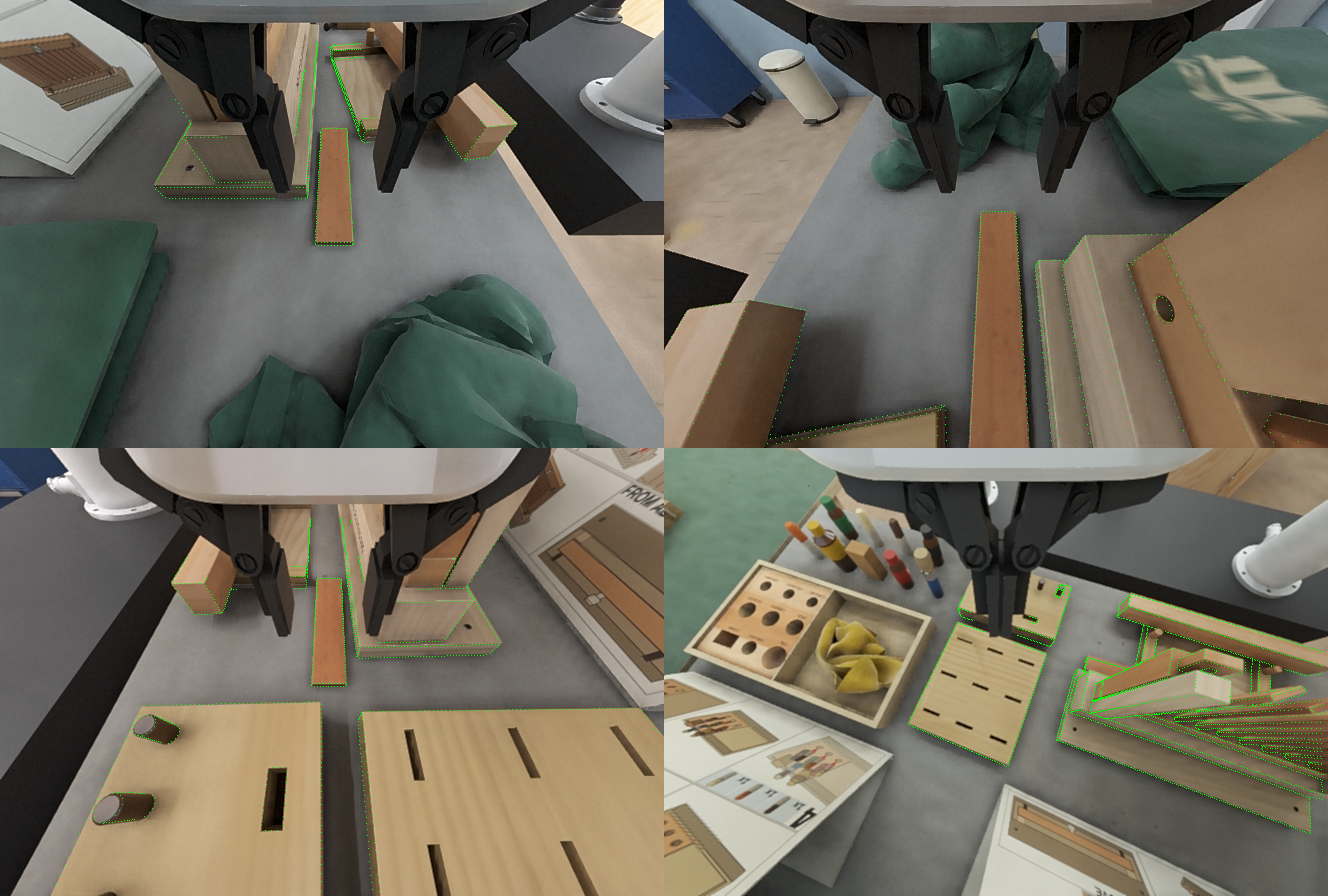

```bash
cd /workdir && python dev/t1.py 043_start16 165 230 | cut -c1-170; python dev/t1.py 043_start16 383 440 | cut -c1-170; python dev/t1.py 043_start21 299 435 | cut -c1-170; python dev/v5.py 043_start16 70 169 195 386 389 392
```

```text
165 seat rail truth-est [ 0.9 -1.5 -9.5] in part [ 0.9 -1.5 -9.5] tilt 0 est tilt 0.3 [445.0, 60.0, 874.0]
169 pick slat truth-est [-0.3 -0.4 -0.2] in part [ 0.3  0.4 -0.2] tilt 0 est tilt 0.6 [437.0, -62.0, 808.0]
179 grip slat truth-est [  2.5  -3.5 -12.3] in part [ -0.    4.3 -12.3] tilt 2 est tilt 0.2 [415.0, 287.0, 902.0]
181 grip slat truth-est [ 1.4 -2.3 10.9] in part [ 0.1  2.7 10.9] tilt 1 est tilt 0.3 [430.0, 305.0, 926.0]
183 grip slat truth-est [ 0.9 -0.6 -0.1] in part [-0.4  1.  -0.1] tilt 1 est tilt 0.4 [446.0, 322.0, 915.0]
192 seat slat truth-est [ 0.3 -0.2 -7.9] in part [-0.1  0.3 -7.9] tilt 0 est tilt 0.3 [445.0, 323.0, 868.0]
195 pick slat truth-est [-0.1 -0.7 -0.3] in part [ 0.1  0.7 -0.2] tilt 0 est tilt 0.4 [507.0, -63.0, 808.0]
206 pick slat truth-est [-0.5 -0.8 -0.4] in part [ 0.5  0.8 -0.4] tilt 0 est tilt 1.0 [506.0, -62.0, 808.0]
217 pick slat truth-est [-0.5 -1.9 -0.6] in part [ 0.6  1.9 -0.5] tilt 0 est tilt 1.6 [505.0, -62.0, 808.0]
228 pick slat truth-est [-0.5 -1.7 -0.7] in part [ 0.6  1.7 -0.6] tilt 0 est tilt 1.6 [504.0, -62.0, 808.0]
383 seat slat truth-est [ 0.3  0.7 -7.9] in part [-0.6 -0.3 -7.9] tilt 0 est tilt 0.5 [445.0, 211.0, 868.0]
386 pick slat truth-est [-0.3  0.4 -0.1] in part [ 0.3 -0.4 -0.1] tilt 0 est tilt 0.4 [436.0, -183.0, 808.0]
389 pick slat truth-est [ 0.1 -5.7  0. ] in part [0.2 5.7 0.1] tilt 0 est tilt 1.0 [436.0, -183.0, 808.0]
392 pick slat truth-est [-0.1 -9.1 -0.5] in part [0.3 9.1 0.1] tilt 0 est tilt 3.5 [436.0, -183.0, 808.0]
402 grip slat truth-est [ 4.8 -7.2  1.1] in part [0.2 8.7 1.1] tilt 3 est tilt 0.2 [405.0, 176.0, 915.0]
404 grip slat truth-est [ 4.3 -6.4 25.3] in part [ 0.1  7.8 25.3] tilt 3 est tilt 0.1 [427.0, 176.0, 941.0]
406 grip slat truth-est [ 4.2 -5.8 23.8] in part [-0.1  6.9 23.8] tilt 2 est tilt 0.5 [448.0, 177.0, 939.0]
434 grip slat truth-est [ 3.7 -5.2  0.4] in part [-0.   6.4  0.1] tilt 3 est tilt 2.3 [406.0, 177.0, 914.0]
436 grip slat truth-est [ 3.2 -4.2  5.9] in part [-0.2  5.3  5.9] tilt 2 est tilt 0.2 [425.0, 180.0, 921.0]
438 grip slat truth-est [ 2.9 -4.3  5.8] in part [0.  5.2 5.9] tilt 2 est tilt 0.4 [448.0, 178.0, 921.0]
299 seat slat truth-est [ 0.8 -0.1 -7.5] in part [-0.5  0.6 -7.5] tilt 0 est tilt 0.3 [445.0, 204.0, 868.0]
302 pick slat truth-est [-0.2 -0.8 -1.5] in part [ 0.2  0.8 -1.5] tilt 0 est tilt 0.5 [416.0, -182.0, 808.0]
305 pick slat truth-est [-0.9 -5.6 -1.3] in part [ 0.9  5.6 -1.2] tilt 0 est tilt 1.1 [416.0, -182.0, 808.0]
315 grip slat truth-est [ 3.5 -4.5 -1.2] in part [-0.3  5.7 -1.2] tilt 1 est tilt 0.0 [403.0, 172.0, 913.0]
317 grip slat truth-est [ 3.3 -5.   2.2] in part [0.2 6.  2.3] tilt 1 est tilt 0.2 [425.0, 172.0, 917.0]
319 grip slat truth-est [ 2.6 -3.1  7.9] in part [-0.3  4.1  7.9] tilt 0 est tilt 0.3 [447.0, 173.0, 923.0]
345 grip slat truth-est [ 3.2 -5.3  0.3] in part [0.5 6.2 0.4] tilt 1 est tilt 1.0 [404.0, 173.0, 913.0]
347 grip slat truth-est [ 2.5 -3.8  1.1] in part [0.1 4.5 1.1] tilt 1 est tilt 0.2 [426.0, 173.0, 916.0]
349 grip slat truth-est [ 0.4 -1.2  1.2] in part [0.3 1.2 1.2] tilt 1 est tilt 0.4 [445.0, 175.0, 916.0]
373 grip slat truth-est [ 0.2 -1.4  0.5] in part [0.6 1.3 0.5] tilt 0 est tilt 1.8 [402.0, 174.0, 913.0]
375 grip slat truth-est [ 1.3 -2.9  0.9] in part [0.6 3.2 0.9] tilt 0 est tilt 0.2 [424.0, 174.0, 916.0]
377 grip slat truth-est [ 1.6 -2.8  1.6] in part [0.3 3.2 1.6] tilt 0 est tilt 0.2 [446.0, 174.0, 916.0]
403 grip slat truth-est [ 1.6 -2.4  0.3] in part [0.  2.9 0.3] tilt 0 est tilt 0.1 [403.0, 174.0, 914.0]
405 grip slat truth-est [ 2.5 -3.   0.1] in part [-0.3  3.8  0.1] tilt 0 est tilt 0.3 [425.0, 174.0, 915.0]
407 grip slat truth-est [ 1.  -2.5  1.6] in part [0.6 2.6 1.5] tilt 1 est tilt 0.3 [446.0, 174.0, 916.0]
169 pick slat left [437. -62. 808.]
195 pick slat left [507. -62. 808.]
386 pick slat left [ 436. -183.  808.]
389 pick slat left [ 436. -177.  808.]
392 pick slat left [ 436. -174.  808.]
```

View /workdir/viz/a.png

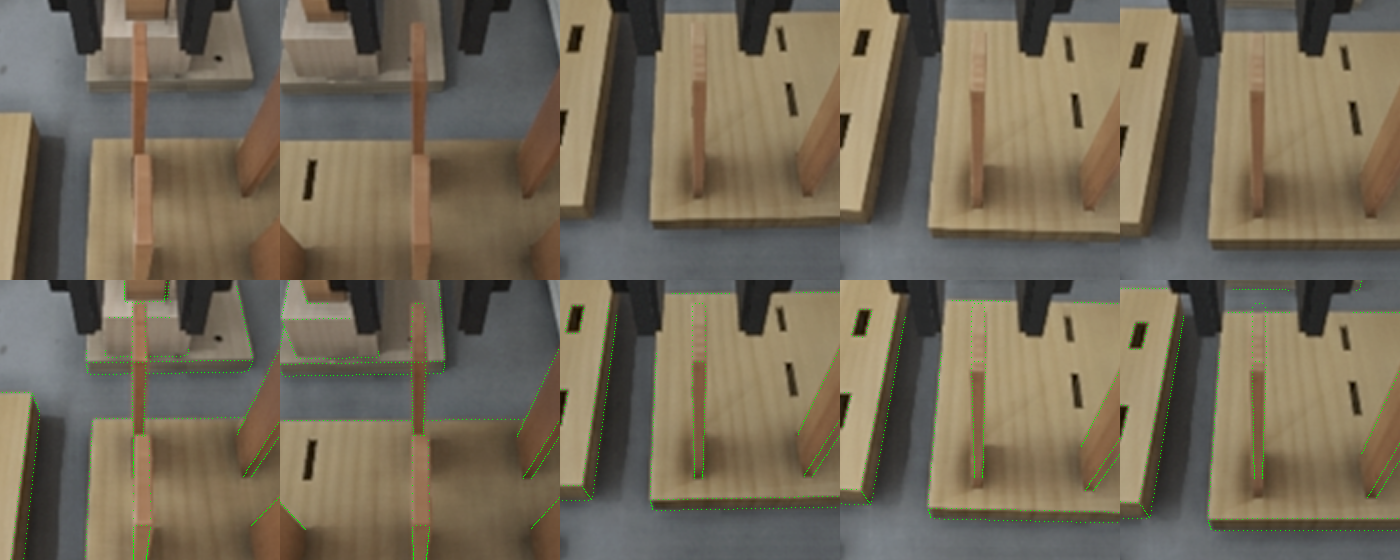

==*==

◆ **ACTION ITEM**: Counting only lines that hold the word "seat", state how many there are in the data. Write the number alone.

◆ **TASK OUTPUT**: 4